Editorial
Unregulated ship-breaking industry
Recipe for human and environmental disaster
Once again the people and the environment in Chittagong are exposed to toxic hazards emanating from a ship-breaking yard. Only last year, a similar incident in the same area affected animal and plant life. In June 2000 as many as forty workers were killed in two separate incidents of fire in ships that were being dismantled.As per reports, at present, as many as 60-80 large ships are dismantled, in as many as 32 ship-breaking yards every year, but none has ever been regulated and most of them fall short, in many respects, of national and international standards. There are several reasons why such accidents occur. First, most of the ships that are now being sold out as scraps are of the 70s vintage in which large amounts of toxic substances like asbestos, paints containing cadmium, etc were used. Second, these are not decontaminated as per regulations before being sold out as ships-for-scrap. Third, there is lack of proper equipment and safety in these yards. Lastly, there is a lack of effective checks to ensure that the workers as well as the environment are not exposed to potential hazards that unregulated ship-breaking might bring upon. Admittedly, over the past thirty years the ship-breaking industry has come to provide jobs for as many as thirty thousand people in our coastal belt, apart from supplying raw material for our steel mills.

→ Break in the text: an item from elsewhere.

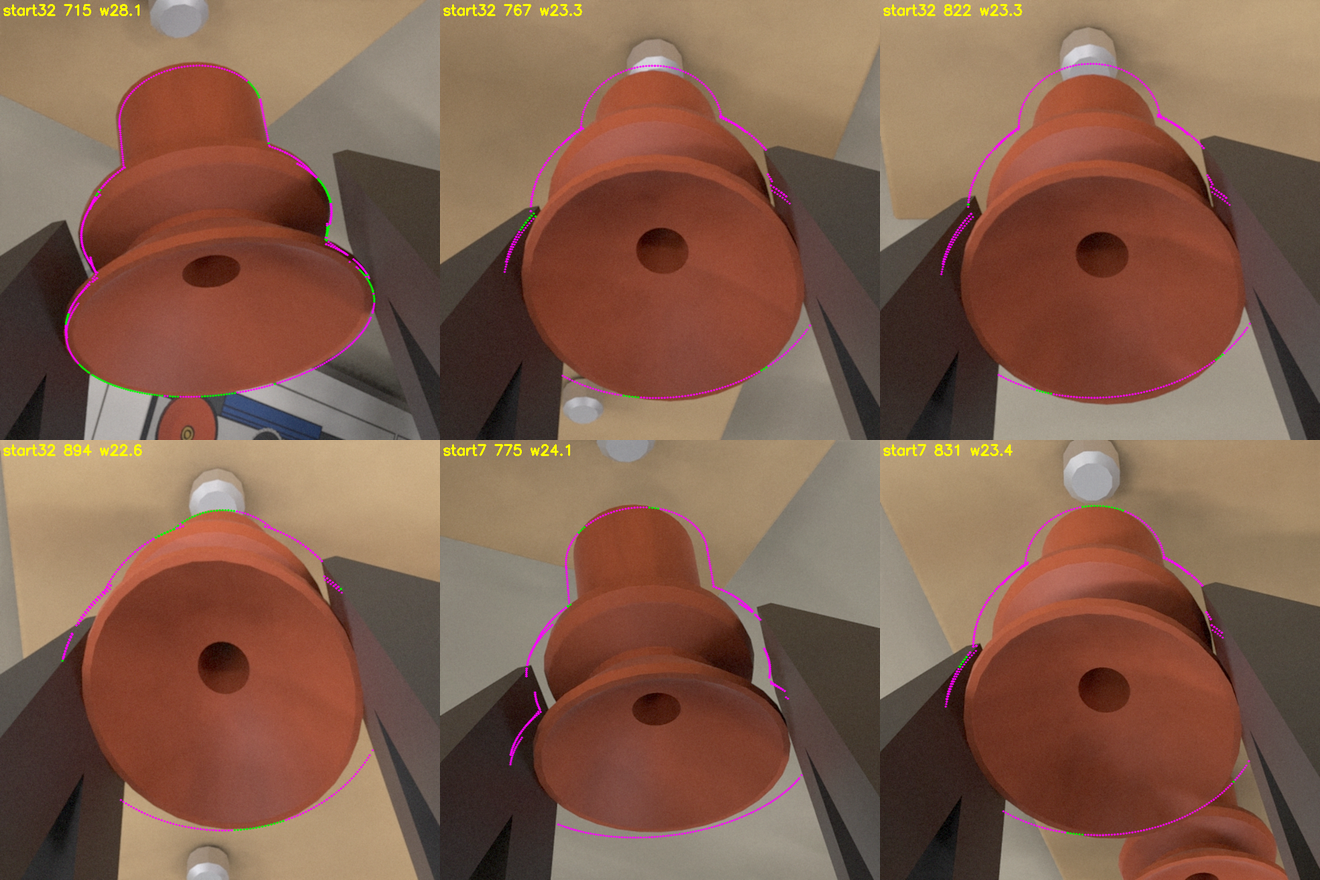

But one of the reasons the ship-breaking industry in Bangladesh has expanded so fast is the somewhat more stringent regulations in our neighbouring country in this regard and the laxity in following whatever regulations are in place in Bangladesh. Regrettably, the government has paid little heed to calls by environmentalists and the media to reign in the irregularities, nor has it joined hands with nations that are involved in this trade to demand decontamination by western countries that supply the ships-for-scrap. We feel that the responsibility to ensure the industry's proper development, keeping the safety and security of workers and environment in focus, devolves on both the ship-breakers and the government. The industry cannot be allowed to be a provider as well as a destroyer at the same time. Failure to stem the rot may spell greater disaster in future.